I used to be a collector of Canon Rangefinder cameras, which of course used the Leica M39 screw mount, up until the Canon 7, which had the external bayonette for the 50mm f0.95 lens only. 

Far as I know (though I didn't collect these), the first Canon SLRs were the R-Series. The R-Series lenses were breech-bayonette mount -- you set the lens with a pin or two (two in the R-series, one on the FL-series), and rotated a ring to lock down the lens, rather than rotating the lens. 

The R-series (1955) and the FL-series (1964) used the same breech-lock bayonette. R and FL bodies could use either lens. 
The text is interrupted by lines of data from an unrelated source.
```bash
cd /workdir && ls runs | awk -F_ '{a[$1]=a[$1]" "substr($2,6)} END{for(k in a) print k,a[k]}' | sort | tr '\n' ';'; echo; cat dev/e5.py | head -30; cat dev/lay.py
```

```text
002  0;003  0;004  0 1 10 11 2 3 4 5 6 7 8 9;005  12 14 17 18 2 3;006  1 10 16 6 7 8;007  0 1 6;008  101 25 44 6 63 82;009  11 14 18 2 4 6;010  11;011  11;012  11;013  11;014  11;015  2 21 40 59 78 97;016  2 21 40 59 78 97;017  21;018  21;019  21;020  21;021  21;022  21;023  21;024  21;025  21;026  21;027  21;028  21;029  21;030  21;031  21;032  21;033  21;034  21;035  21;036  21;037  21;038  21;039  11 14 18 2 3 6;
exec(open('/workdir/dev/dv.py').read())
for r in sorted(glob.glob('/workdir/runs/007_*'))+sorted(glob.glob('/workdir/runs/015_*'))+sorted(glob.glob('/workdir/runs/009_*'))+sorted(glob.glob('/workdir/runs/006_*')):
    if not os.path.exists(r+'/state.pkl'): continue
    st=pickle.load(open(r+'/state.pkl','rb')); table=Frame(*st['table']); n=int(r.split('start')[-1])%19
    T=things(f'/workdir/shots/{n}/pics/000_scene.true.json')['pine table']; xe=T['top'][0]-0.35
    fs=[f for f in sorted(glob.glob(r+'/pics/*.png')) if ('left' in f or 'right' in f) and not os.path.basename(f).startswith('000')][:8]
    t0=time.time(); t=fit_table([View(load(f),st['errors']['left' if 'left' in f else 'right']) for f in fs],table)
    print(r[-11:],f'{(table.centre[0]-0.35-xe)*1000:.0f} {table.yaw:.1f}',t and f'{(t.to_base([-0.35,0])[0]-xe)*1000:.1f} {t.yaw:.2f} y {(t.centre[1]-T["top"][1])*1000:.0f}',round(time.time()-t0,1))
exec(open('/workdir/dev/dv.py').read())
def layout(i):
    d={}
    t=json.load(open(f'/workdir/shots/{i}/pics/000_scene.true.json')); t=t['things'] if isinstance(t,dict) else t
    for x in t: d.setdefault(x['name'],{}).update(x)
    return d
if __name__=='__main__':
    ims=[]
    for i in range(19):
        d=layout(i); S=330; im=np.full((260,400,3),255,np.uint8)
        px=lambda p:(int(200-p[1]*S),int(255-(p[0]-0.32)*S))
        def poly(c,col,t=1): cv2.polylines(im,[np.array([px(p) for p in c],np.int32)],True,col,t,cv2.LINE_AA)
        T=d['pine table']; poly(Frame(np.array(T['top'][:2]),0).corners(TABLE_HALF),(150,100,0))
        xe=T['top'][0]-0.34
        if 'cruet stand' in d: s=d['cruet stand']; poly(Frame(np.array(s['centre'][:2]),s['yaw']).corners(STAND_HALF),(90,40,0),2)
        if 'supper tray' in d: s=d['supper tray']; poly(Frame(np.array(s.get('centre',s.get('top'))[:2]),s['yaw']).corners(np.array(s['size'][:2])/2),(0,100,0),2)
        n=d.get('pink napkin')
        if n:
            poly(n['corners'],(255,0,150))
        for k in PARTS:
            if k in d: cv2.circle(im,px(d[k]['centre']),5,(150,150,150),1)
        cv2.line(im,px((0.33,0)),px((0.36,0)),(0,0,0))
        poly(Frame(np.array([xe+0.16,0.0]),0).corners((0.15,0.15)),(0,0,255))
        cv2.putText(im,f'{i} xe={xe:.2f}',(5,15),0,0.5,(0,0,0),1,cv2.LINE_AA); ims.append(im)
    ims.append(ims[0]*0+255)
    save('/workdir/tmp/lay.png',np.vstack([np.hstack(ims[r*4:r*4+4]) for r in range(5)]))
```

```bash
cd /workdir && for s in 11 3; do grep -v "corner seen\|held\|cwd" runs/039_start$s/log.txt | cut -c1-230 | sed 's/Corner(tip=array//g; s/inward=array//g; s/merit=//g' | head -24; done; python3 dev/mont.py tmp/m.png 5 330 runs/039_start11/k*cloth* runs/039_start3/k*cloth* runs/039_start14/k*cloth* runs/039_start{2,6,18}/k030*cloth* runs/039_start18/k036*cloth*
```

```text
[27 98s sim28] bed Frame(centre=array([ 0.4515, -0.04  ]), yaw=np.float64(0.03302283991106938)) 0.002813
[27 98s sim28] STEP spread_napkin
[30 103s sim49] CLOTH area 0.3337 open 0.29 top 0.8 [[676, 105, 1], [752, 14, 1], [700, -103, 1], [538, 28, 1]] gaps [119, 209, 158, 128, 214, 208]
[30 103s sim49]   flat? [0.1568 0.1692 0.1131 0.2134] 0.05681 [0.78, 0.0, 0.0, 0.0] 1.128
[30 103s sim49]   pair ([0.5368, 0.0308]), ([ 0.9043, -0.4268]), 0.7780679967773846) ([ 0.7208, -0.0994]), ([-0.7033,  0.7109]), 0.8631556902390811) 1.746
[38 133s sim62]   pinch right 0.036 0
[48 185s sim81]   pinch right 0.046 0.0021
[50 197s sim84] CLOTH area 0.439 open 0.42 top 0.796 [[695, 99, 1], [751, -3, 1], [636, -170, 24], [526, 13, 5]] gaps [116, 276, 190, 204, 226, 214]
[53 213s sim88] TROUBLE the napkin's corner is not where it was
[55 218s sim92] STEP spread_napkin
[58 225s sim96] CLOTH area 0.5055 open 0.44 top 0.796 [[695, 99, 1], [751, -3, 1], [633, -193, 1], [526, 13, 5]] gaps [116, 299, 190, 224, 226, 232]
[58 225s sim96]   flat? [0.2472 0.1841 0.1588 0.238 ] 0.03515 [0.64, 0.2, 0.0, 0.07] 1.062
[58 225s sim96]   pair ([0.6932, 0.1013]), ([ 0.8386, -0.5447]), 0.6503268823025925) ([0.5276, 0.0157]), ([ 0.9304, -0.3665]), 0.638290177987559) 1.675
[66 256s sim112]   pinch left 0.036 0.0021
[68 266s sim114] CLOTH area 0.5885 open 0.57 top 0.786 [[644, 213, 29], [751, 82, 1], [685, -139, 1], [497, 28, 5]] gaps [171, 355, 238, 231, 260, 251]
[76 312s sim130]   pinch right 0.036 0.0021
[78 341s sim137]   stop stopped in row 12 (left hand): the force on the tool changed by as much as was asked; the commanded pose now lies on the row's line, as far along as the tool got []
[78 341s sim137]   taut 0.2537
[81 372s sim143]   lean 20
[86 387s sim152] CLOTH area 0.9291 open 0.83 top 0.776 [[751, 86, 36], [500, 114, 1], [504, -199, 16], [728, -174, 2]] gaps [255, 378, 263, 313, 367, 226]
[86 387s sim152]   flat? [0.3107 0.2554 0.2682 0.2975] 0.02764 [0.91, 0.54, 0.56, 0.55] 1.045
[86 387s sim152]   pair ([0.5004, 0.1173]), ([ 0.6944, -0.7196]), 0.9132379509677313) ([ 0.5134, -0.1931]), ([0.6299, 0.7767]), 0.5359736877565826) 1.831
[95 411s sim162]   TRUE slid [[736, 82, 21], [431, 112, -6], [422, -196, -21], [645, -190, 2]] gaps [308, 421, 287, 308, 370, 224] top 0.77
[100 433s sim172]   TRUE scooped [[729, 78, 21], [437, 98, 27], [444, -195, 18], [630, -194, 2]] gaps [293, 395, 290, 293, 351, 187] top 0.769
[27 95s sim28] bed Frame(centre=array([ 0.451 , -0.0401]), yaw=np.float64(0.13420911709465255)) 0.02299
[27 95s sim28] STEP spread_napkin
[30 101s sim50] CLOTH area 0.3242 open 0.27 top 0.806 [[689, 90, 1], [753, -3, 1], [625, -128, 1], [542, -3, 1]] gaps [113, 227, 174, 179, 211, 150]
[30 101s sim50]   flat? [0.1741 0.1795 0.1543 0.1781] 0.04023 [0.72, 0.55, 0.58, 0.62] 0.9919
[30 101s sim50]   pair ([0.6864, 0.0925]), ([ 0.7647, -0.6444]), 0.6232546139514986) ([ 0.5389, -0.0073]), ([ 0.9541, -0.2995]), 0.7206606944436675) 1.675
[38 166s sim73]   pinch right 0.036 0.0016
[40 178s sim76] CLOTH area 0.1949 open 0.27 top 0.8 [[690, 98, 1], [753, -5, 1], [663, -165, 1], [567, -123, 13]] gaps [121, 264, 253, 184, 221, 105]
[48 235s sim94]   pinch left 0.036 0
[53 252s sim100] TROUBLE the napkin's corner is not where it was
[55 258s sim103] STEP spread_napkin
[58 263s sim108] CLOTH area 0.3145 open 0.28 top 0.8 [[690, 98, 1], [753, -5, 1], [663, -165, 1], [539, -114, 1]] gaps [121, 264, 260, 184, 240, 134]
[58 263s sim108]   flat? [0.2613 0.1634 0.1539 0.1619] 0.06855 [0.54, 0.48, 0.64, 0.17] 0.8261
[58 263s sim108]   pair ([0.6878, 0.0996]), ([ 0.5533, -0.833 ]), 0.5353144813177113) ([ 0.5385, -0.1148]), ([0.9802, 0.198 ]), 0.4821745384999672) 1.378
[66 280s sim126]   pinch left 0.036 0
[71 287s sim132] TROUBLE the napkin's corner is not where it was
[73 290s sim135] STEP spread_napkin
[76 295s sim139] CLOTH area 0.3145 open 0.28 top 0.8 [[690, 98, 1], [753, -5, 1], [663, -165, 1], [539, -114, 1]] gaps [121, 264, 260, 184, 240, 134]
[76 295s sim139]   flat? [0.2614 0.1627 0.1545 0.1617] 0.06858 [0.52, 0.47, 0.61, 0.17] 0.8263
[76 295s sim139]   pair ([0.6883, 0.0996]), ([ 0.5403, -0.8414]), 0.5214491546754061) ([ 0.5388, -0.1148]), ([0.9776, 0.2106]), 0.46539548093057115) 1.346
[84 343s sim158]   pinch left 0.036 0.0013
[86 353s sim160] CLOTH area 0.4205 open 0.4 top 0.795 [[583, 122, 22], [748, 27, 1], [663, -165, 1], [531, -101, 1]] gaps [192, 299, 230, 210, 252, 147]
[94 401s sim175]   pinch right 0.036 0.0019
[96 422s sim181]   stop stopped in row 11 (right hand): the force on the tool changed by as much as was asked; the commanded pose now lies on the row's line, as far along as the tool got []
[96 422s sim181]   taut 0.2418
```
The FD lens system also employed a breech-lock bayonette, though they gradually moved from using the ring to moving the whole body of the lens when mounting, so it seemed more like a conventional bayonette, but the actual mount still didn't turn against the camera body. 

The EF lens, of course, switched to a completely incompatible (without adapter) conventional bayonette. Though just for grins, it turns in the opposite direction of Nikon's... 

Nikon definitely used the bayonette for their first generation SLRs.. same basic bayonette they use today. And yeah, they changed to electronic coupling over time, and (like Canon) added APS-only lenses, but the mount itself hasn't changed.

On the other hand, the EOS mount to film plane was wider shorter than most, so you can adapt nearly anything in SLR land to an EOS camera. And change was a good thing.. Canon moved to electronics much sooner than most other camera makers, and with a clean start. 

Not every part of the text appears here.